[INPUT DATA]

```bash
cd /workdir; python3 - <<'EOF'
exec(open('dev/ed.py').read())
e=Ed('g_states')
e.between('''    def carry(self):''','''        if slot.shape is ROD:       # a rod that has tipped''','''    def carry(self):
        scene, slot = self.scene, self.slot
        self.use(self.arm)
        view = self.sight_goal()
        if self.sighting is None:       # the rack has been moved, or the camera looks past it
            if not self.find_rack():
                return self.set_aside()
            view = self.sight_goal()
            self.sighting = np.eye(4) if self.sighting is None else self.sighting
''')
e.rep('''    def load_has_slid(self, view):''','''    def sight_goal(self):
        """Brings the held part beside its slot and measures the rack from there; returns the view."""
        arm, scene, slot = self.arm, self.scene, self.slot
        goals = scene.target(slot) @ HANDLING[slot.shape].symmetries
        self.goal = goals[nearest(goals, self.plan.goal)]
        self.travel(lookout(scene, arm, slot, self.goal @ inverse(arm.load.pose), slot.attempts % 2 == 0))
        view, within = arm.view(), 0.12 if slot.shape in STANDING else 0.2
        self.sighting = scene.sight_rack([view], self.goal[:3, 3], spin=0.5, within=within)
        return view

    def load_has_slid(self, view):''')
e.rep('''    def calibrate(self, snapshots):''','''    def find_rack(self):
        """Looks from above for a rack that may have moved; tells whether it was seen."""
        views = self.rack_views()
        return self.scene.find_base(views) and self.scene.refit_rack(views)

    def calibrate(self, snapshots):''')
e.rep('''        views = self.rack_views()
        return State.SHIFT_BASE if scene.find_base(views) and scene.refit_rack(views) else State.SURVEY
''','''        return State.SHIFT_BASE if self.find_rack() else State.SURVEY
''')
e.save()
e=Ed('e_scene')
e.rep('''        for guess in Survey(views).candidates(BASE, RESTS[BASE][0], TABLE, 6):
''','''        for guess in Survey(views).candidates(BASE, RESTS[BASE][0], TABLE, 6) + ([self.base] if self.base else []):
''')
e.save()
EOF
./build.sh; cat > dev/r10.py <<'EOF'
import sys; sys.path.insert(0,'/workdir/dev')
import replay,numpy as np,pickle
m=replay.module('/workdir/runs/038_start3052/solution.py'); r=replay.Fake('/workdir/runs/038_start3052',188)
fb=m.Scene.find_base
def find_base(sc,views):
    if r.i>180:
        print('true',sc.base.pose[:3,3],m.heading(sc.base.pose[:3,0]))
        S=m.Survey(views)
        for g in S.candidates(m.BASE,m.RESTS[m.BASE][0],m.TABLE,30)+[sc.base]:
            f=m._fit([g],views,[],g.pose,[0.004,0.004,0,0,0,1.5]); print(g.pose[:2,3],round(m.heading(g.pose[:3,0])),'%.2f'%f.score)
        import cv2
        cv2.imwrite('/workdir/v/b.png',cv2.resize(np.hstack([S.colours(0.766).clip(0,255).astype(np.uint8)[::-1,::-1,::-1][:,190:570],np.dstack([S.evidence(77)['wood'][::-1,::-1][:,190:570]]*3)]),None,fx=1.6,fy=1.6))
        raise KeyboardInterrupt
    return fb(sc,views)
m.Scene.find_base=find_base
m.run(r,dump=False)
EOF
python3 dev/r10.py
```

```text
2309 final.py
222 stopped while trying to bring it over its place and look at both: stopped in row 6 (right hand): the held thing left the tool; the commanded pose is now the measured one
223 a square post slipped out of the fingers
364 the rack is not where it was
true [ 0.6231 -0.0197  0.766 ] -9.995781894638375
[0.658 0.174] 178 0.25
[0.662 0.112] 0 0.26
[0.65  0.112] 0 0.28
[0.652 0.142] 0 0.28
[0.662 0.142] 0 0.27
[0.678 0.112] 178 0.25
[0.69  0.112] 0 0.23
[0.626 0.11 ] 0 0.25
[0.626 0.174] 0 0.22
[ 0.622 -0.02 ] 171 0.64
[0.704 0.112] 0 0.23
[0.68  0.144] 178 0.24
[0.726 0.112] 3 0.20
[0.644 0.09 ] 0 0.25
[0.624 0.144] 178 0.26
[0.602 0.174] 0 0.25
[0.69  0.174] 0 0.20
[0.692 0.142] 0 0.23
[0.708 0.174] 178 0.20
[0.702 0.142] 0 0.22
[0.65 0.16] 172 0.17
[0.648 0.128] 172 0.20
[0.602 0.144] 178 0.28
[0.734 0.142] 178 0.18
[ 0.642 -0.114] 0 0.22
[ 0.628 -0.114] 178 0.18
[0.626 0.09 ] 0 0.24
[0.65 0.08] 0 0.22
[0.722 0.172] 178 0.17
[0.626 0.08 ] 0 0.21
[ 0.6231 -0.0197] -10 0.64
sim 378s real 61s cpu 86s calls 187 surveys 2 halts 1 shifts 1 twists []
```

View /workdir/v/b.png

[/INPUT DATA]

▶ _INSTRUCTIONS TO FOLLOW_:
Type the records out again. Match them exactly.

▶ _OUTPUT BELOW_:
```bash
cd /workdir; python3 - <<'EOF'
exec(open('dev/ed.py').read())
e=Ed('g_states')
e.between('''    def carry(self):''','''        if slot.shape is ROD:       # a rod that has tipped''','''    def carry(self):
        scene, slot = self.scene, self.slot
        self.use(self.arm)
        view = self.sight_goal()
        if self.sighting is None:       # the rack has been moved, or the camera looks past it
            if not self.find_rack():
                return self.set_aside()
            view = self.sight_goal()
            self.sighting = np.eye(4) if self.sighting is None else self.sighting
''')
e.rep('''    def load_has_slid(self, view):''','''    def sight_goal(self):
        """Brings the held part beside its slot and measures the rack from there; returns the view."""
        arm, scene, slot = self.arm, self.scene, self.slot
        goals = scene.target(slot) @ HANDLING[slot.shape].symmetries
        self.goal = goals[nearest(goals, self.plan.goal)]
        self.travel(lookout(scene, arm, slot, self.goal @ inverse(arm.load.pose), slot.attempts % 2 == 0))
        view, within = arm.view(), 0.12 if slot.shape in STANDING else 0.2
        self.sighting = scene.sight_rack([view], self.goal[:3, 3], spin=0.5, within=within)
        return view

    def load_has_slid(self, view):''')
e.rep('''    def calibrate(self, snapshots):''','''    def find_rack(self):
        """Looks from above for a rack that may have moved; tells whether it was seen."""
        views = self.rack_views()
        return self.scene.find_base(views) and self.scene.refit_rack(views)

    def calibrate(self, snapshots):''')
e.rep('''        views = self.rack_views()
        return State.SHIFT_BASE if scene.find_base(views) and scene.refit_rack(views) else State.SURVEY
''','''        return State.SHIFT_BASE if self.find_rack() else State.SURVEY
''')
e.save()
e=Ed('e_scene')
e.rep('''        for guess in Survey(views).candidates(BASE, RESTS[BASE][0], TABLE, 6):
''','''        for guess in Survey(views).candidates(BASE, RESTS[BASE][0], TABLE, 6) + ([self.base] if self.base else []):
''')
e.save()
EOF
./build.sh; cat > dev/r10.py <<'EOF'
import sys; sys.path.insert(0,'/workdir/dev')
import replay,numpy as np,pickle
m=replay.module('/workdir/runs/038_start3052/solution.py'); r=replay.Fake('/workdir/runs/038_start3052',188)
fb=m.Scene.find_base
def find_base(sc,views):
    if r.i>180:
        print('true',sc.base.pose[:3,3],m.heading(sc.base.pose[:3,0]))
        S=m.Survey(views)
        for g in S.candidates(m.BASE,m.RESTS[m.BASE][0],m.TABLE,30)+[sc.base]:
            f=m._fit([g],views,[],g.pose,[0.004,0.004,0,0,0,1.5]); print(g.pose[:2,3],round(m.heading(g.pose[:3,0])),'%.2f'%f.score)
        import cv2
        cv2.imwrite('/workdir/v/b.png',cv2.resize(np.hstack([S.colours(0.766).clip(0,255).astype(np.uint8)[::-1,::-1,::-1][:,190:570],np.dstack([S.evidence(77)['wood'][::-1,::-1][:,190:570]]*3)]),None,fx=1.6,fy=1.6))
        raise KeyboardInterrupt
    return fb(sc,views)
m.Scene.find_base=find_base
m.run(r,dump=False)
EOF
python3 dev/r10.py
```

```text
2309 final.py
222 stopped while trying to bring it over its place and look at both: stopped in row 6 (right hand): the held thing left the tool; the commanded pose is now the measured one
223 a square post slipped out of the fingers
364 the rack is not where it was
true [ 0.6231 -0.0197  0.766 ] -9.995781894638375
[0.658 0.174] 178 0.25
[0.662 0.112] 0 0.26
[0.65  0.112] 0 0.28
[0.652 0.142] 0 0.28
[0.662 0.142] 0 0.27
[0.678 0.112] 178 0.25
[0.69  0.112] 0 0.23
[0.626 0.11 ] 0 0.25
[0.626 0.174] 0 0.22
[ 0.622 -0.02 ] 171 0.64
[0.704 0.112] 0 0.23
[0.68  0.144] 178 0.24
[0.726 0.112] 3 0.20
[0.644 0.09 ] 0 0.25
[0.624 0.144] 178 0.26
[0.602 0.174] 0 0.25
[0.69  0.174] 0 0.20
[0.692 0.142] 0 0.23
[0.708 0.174] 178 0.20
[0.702 0.142] 0 0.22
[0.65 0.16] 172 0.17
[0.648 0.128] 172 0.20
[0.602 0.144] 178 0.28
[0.734 0.142] 178 0.18
[ 0.642 -0.114] 0 0.22
[ 0.628 -0.114] 178 0.18
[0.626 0.09 ] 0 0.24
[0.65 0.08] 0 0.22
[0.722 0.172] 178 0.17
[0.626 0.08 ] 0 0.21
[ 0.6231 -0.0197] -10 0.64
sim 378s real 61s cpu 86s calls 187 surveys 2 halts 1 shifts 1 twists []
```

View /workdir/v/b.png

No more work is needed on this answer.